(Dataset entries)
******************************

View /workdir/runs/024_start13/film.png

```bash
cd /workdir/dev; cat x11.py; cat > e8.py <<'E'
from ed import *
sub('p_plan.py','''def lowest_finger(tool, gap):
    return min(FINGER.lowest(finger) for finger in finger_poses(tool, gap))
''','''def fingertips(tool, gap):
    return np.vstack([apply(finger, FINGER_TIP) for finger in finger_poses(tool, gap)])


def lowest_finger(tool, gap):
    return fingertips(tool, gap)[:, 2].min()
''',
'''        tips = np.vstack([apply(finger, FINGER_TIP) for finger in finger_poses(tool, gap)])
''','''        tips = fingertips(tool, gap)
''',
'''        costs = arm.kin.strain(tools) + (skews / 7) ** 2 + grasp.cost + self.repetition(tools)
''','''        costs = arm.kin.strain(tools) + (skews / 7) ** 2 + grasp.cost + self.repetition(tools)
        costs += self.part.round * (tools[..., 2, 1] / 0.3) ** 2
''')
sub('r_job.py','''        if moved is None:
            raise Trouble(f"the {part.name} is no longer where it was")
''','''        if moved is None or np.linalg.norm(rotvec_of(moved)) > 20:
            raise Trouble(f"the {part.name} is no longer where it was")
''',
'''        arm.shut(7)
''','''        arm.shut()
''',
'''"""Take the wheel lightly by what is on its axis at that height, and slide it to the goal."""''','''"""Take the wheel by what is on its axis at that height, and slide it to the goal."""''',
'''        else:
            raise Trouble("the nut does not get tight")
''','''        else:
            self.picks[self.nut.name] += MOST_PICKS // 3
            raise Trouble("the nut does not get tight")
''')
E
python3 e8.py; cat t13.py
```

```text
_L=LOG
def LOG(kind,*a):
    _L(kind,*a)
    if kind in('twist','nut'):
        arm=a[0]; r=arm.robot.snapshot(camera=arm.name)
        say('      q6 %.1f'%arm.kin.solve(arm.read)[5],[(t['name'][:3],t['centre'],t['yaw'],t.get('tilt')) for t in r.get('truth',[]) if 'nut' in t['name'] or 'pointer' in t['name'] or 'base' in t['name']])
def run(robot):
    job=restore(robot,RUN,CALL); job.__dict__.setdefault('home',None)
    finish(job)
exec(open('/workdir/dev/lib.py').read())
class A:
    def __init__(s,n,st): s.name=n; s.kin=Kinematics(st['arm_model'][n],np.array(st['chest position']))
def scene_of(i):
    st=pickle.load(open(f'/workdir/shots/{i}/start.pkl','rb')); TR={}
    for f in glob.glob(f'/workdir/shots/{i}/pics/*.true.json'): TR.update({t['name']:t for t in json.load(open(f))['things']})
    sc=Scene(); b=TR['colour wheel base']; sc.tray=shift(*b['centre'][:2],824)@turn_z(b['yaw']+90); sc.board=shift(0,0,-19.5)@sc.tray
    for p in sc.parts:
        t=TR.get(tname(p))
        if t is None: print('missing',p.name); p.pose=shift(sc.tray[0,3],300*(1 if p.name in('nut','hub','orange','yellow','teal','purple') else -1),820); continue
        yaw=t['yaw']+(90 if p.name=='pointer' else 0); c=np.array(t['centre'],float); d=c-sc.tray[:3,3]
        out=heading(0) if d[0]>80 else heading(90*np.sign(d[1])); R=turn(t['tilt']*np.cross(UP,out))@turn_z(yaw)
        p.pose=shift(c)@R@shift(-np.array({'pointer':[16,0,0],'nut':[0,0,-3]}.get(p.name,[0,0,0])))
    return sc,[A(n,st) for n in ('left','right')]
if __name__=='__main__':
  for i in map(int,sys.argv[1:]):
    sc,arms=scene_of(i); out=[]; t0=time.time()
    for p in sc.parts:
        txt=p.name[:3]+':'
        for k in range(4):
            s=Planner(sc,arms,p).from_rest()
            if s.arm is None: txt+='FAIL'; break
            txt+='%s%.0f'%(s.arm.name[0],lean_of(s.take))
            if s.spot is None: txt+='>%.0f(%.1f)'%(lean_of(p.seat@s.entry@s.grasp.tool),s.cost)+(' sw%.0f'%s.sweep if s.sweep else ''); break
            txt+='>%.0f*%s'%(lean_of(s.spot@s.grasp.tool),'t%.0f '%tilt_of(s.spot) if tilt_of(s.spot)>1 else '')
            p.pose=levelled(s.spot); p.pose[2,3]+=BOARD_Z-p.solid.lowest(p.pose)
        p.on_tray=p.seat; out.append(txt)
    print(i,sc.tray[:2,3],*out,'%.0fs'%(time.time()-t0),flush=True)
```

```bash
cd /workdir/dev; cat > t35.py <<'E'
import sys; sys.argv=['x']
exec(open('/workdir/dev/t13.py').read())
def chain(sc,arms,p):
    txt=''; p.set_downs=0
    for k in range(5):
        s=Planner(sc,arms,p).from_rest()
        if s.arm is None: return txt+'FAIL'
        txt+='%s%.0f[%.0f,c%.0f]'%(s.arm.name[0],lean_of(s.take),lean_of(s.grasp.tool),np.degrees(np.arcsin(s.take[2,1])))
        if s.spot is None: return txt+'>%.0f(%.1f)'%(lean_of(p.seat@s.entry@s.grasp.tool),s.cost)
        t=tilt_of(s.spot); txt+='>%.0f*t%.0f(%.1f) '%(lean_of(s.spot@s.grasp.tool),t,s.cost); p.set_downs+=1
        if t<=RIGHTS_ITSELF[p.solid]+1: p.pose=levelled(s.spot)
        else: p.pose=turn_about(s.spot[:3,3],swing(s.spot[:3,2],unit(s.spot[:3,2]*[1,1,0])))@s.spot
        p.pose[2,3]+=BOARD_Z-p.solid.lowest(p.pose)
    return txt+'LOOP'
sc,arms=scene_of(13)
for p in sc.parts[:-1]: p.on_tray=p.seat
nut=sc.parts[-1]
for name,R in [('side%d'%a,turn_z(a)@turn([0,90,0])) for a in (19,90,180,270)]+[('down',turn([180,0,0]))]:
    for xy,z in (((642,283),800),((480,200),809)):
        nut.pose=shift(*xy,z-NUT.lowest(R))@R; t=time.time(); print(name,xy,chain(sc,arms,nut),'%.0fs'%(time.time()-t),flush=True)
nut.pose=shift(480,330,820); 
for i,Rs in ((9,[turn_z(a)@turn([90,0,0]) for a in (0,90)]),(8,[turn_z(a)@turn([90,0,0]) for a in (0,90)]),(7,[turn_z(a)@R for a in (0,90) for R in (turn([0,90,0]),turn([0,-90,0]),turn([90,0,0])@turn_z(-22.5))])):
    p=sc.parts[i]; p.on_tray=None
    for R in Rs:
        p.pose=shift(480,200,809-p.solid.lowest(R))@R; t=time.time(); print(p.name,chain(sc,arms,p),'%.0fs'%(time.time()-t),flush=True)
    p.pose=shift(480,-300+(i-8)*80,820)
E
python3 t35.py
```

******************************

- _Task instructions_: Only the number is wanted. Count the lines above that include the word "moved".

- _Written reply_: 2